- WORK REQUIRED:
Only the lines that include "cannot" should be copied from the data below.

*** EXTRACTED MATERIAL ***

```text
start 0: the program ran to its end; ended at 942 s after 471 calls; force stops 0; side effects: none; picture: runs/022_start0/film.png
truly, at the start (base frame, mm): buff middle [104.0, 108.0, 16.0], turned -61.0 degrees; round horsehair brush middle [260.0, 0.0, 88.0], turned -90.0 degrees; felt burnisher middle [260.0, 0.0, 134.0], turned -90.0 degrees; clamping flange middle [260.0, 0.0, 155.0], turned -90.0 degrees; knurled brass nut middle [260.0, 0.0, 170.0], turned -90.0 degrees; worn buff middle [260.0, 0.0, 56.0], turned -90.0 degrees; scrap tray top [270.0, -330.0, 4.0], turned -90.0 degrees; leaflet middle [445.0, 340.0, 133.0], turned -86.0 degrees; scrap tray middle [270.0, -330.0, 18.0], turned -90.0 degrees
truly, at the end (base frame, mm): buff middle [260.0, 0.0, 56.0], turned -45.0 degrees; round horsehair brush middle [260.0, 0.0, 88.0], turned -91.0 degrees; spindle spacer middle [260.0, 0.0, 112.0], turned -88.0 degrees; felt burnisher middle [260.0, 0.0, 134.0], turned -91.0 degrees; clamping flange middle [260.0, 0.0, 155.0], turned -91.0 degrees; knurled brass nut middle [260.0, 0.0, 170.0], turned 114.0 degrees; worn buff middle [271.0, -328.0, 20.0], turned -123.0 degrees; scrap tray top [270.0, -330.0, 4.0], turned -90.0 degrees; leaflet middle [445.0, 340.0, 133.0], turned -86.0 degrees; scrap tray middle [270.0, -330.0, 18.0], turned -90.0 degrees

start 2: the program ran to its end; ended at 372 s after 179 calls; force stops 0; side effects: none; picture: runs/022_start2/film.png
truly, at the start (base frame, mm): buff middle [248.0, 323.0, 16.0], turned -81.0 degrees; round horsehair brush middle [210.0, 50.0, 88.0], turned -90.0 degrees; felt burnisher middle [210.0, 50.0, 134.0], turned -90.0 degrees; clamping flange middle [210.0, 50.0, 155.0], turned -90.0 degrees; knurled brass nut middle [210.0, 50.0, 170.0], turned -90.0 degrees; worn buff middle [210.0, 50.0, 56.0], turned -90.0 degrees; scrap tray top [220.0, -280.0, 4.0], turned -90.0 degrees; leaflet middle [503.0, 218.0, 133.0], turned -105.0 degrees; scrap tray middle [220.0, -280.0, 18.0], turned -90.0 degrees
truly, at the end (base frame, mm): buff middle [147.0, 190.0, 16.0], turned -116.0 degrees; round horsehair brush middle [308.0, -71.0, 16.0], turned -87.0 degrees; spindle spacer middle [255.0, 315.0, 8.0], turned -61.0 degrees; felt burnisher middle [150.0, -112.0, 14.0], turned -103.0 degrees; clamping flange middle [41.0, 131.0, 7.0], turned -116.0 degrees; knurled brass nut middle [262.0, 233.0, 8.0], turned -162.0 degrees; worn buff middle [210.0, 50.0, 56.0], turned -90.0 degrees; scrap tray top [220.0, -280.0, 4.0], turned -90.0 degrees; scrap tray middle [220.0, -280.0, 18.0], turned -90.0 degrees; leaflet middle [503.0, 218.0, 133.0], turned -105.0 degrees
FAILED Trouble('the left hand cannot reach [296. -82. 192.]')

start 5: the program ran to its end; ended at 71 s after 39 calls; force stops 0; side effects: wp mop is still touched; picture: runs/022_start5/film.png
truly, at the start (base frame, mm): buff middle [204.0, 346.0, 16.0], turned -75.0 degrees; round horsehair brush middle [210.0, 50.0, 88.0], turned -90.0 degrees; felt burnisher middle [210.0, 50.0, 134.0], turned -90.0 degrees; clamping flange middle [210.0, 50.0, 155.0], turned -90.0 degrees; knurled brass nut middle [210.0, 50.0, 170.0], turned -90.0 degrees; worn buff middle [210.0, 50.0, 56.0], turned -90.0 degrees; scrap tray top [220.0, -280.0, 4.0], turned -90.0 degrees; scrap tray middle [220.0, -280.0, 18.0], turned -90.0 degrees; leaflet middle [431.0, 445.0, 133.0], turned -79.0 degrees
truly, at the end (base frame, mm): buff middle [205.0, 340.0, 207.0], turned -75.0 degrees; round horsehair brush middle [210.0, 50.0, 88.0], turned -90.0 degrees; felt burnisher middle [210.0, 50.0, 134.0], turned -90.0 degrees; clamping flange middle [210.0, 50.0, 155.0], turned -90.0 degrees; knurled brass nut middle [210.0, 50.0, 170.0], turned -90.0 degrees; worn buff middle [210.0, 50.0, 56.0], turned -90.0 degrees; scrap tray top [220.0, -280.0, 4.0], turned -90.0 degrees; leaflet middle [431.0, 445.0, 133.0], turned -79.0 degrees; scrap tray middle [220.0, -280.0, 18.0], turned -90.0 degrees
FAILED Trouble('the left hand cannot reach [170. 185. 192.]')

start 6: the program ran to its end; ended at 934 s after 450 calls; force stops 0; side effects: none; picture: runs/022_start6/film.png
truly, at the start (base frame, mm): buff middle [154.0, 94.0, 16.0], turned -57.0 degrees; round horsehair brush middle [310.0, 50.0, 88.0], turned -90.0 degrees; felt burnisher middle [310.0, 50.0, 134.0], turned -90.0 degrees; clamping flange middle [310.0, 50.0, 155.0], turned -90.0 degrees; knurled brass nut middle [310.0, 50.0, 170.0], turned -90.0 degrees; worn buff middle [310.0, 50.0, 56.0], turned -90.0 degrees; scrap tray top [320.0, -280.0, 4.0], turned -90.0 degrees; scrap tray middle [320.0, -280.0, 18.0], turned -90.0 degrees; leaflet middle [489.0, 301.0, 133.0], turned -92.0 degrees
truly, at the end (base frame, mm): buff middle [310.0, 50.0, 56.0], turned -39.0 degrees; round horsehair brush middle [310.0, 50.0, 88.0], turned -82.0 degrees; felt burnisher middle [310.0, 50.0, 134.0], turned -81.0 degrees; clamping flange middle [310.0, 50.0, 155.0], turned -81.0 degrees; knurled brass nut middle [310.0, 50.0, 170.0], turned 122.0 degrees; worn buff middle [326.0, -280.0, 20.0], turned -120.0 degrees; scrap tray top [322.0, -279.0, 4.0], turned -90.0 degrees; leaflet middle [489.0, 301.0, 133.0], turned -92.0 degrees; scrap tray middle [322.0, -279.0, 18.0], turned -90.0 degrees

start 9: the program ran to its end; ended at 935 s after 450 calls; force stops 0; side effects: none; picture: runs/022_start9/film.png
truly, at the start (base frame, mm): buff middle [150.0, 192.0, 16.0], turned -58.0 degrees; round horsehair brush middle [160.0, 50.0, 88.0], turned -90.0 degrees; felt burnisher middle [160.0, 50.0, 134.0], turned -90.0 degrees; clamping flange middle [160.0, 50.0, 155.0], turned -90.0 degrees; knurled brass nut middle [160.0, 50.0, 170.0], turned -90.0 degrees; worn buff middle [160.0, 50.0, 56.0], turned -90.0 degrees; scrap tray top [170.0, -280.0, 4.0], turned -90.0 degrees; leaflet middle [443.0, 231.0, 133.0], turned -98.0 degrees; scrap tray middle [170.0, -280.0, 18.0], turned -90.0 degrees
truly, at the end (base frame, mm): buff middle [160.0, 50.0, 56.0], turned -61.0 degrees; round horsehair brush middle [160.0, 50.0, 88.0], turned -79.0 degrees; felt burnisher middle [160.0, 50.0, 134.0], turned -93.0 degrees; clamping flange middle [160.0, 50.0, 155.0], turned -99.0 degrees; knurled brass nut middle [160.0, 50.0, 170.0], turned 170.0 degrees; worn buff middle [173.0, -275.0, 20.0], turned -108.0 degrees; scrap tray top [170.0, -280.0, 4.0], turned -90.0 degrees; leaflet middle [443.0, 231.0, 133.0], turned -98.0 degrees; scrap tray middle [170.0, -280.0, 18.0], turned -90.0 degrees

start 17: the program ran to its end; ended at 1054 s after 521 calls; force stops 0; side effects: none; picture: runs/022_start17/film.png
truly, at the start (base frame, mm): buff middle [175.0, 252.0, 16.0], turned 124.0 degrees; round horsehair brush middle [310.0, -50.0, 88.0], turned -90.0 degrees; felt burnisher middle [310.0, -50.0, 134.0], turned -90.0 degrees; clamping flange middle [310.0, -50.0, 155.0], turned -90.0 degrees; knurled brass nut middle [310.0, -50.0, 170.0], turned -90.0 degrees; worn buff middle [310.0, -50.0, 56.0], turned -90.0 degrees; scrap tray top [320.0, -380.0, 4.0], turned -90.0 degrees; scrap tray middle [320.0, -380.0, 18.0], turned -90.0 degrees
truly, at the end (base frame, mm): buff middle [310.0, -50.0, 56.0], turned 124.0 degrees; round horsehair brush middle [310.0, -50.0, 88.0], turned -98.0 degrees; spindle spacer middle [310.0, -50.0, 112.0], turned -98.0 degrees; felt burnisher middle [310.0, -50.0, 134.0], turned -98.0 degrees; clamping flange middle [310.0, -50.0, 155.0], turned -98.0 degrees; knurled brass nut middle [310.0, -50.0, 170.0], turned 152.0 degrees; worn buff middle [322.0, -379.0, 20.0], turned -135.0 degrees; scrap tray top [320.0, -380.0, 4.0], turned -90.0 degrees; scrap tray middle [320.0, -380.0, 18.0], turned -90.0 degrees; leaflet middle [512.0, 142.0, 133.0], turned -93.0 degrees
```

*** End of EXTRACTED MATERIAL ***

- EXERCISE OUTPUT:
FAILED Trouble('the left hand cannot reach [296. -82. 192.]')
FAILED Trouble('the left hand cannot reach [170. 185. 192.]')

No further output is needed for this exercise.